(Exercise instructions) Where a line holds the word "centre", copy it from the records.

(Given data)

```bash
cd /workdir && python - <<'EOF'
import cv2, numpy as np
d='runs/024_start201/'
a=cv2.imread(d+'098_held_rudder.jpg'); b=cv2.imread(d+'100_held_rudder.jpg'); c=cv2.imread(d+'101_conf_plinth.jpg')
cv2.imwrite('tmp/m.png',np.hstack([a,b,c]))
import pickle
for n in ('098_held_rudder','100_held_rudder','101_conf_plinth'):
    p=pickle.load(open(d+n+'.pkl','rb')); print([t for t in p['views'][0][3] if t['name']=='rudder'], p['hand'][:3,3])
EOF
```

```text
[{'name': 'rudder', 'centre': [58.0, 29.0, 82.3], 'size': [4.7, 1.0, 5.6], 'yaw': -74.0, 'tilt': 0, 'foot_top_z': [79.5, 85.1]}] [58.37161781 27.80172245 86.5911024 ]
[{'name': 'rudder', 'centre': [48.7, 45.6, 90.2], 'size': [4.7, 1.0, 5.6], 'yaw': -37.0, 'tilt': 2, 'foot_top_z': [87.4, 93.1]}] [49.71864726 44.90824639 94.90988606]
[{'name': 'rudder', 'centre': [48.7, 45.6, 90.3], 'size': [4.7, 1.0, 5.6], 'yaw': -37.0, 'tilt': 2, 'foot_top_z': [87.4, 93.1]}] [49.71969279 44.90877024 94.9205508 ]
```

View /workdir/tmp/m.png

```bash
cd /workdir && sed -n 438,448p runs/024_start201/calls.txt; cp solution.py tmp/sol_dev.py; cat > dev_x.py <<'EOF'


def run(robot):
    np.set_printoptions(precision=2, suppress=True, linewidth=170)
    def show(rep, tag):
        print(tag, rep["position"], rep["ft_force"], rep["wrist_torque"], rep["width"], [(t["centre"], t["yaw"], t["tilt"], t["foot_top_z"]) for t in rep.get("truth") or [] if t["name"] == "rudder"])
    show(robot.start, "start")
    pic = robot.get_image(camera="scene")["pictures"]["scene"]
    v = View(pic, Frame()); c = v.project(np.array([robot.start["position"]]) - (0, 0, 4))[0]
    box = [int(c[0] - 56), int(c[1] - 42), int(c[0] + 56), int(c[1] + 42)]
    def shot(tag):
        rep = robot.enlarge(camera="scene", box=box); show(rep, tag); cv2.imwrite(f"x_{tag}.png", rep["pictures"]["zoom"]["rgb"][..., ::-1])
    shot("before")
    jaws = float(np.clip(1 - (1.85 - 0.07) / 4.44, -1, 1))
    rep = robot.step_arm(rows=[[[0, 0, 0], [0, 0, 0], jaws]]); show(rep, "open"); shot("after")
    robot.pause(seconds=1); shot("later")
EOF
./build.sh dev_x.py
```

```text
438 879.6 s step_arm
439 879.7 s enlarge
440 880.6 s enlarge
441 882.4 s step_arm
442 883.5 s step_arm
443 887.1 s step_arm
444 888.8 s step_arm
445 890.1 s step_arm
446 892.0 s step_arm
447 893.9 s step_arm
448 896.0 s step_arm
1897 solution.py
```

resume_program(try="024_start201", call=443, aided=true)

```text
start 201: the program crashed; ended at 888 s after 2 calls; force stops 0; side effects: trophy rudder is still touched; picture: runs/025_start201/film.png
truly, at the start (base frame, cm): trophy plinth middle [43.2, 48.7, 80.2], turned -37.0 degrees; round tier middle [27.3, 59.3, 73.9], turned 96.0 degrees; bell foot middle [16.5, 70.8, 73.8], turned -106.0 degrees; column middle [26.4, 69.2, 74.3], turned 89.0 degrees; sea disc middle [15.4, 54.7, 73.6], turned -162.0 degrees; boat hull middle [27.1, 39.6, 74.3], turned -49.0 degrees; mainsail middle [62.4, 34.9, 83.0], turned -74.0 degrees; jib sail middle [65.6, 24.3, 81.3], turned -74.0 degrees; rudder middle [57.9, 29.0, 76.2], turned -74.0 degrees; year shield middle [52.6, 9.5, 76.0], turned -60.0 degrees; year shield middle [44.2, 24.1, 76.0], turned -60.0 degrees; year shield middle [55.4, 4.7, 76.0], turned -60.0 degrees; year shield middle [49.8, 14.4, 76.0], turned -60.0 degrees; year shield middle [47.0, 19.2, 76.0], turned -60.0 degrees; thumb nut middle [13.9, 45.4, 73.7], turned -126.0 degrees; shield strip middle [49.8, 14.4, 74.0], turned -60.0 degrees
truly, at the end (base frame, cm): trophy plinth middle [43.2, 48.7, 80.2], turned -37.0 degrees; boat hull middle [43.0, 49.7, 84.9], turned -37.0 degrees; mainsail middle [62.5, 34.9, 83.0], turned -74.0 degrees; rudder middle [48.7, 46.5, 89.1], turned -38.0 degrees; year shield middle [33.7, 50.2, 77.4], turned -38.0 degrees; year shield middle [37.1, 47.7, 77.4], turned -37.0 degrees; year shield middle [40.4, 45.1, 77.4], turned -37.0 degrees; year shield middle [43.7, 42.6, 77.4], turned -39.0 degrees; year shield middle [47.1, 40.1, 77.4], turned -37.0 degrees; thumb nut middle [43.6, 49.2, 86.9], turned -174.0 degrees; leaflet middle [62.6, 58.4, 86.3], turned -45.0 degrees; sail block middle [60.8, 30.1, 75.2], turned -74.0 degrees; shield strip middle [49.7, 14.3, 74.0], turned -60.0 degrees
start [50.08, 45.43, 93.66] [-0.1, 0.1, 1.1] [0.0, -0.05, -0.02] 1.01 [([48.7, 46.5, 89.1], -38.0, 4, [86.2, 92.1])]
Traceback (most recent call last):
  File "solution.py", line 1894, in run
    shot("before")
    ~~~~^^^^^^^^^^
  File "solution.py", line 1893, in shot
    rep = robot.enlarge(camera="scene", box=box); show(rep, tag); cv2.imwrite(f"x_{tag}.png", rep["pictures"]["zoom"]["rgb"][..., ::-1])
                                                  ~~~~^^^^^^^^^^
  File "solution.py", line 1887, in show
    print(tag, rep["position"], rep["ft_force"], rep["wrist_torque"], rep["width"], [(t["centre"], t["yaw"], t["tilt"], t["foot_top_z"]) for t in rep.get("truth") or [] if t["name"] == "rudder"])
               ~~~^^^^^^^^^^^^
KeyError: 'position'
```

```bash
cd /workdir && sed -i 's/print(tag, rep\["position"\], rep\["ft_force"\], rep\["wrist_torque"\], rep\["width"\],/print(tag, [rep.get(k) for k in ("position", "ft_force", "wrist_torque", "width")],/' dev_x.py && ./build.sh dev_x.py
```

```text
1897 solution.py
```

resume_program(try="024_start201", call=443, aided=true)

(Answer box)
[{'name': 'rudder', 'centre': [58.0, 29.0, 82.3], 'size': [4.7, 1.0, 5.6], 'yaw': -74.0, 'tilt': 0, 'foot_top_z': [79.5, 85.1]}] [58.37161781 27.80172245 86.5911024 ]
[{'name': 'rudder', 'centre': [48.7, 45.6, 90.2], 'size': [4.7, 1.0, 5.6], 'yaw': -37.0, 'tilt': 2, 'foot_top_z': [87.4, 93.1]}] [49.71864726 44.90824639 94.90988606]
[{'name': 'rudder', 'centre': [48.7, 45.6, 90.3], 'size': [4.7, 1.0, 5.6], 'yaw': -37.0, 'tilt': 2, 'foot_top_z': [87.4, 93.1]}] [49.71969279 44.90877024 94.9205508 ]
        print(tag, rep["position"], rep["ft_force"], rep["wrist_torque"], rep["width"], [(t["centre"], t["yaw"], t["tilt"], t["foot_top_z"]) for t in rep.get("truth") or [] if t["name"] == "rudder"])
    print(tag, rep["position"], rep["ft_force"], rep["wrist_torque"], rep["width"], [(t["centre"], t["yaw"], t["tilt"], t["foot_top_z"]) for t in rep.get("truth") or [] if t["name"] == "rudder"])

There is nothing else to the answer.